The effect of various antimetabolites on nuclear pore formation was studied in synchronized HeLa S(3) cells. The nuclear size was determined by light microscopy and the pore number per unit area of nuclear surface by the freeze-etching technique and electron microscopy. It was found that the inhibition of DNA replication or ribosomal RNA synthesis has no effect on nuclear size increase or pore formation. However, the inhibition of ATP synthesis effectively stops nuclear pore formation. Cycloheximide blocks nuclear pore formation at the same time during G(1) phase of the cell cycle when nuclear size increase is blocked by high concentrations of actinomycin D. This suggests that certain proteins or other factors leading to pore formation and nuclear size increase are transcribed and synthesized at about 3-4 h after mitosis, i.e., about 1-2 h before S phase begins.

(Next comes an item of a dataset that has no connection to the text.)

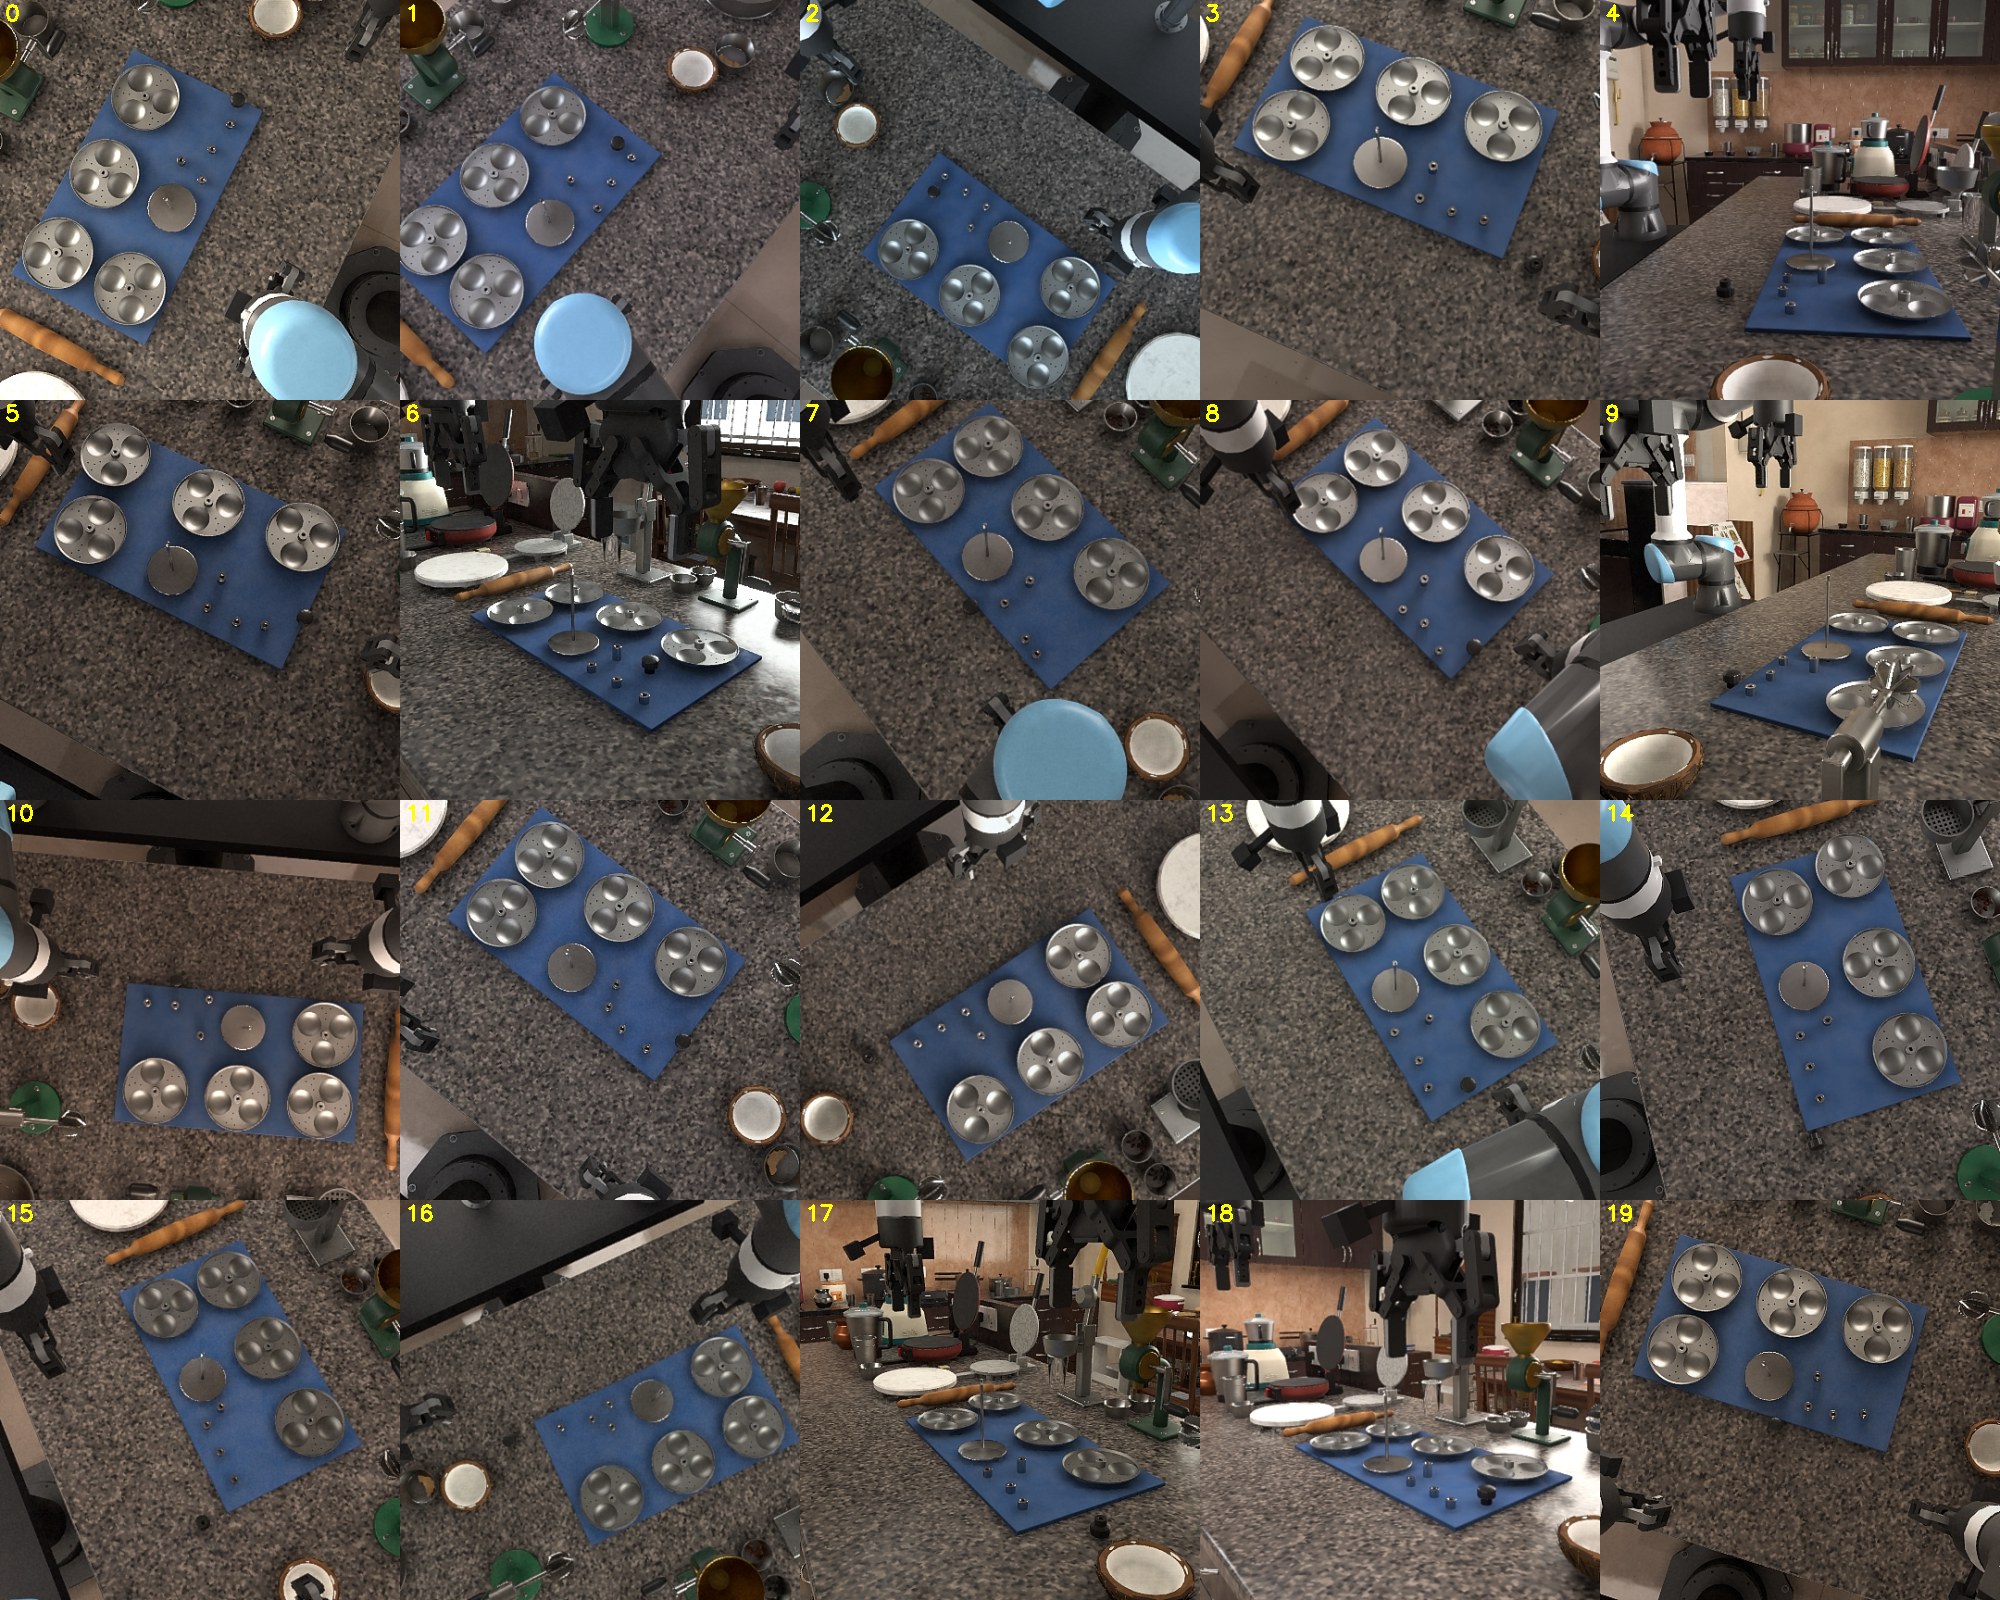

Time sequence of nuclear pore formation in phytohemagglutinin-stimulated lymphocytes and in HeLa cells during the cell cycle

The time sequence of nuclear pore frequency changes was determined for phytohemagglutinin (PHA)-stimulated human lymphocytes and for HeLa S-3 cells during the cell cycle. The number of nuclear pores/nucleus was calculated from the experimentally determined values of nuclear pores/micro(2) and the nuclear surface. In the lymphocyte system the number of pores/nucleus approximately doubles during the 48 hr after PHA stimulation. The increase in pore frequency is biphasic and the first increase seems to be related to an increase in the rate of protein synthesis. The second increase in pores/nucleus appears to be correlated with the onset of DNA synthesis. In the HeLa cell system, we could also observe a biphasic change in pore formation. Nuclear pores are formed at the highest rate during the first hour after mitosis. A second increase in the rate of pore formation corresponds in time with an increase in the rate of nuclear acidic protein synthesis shortly before S phase. The total number of nuclear pores in HeLa cells doubles from approximately 2000 in G(1) to approximately 4000 at the end of the cell cycle. The doubling of the nuclear volume and the number of nuclear pores might be correlated to the doubling of DNA content. Another correspondence with the nuclear pore number in S phase is found in the number of simultaneously replicating replication sites. This number may be fortuitous but leads to the rather speculative possibility that the nuclear pore might be the site of initiation and/or replication of DNA as well as the site of nucleocytoplasmic exchange. That is, the nuclear pore complex may have multiple functions.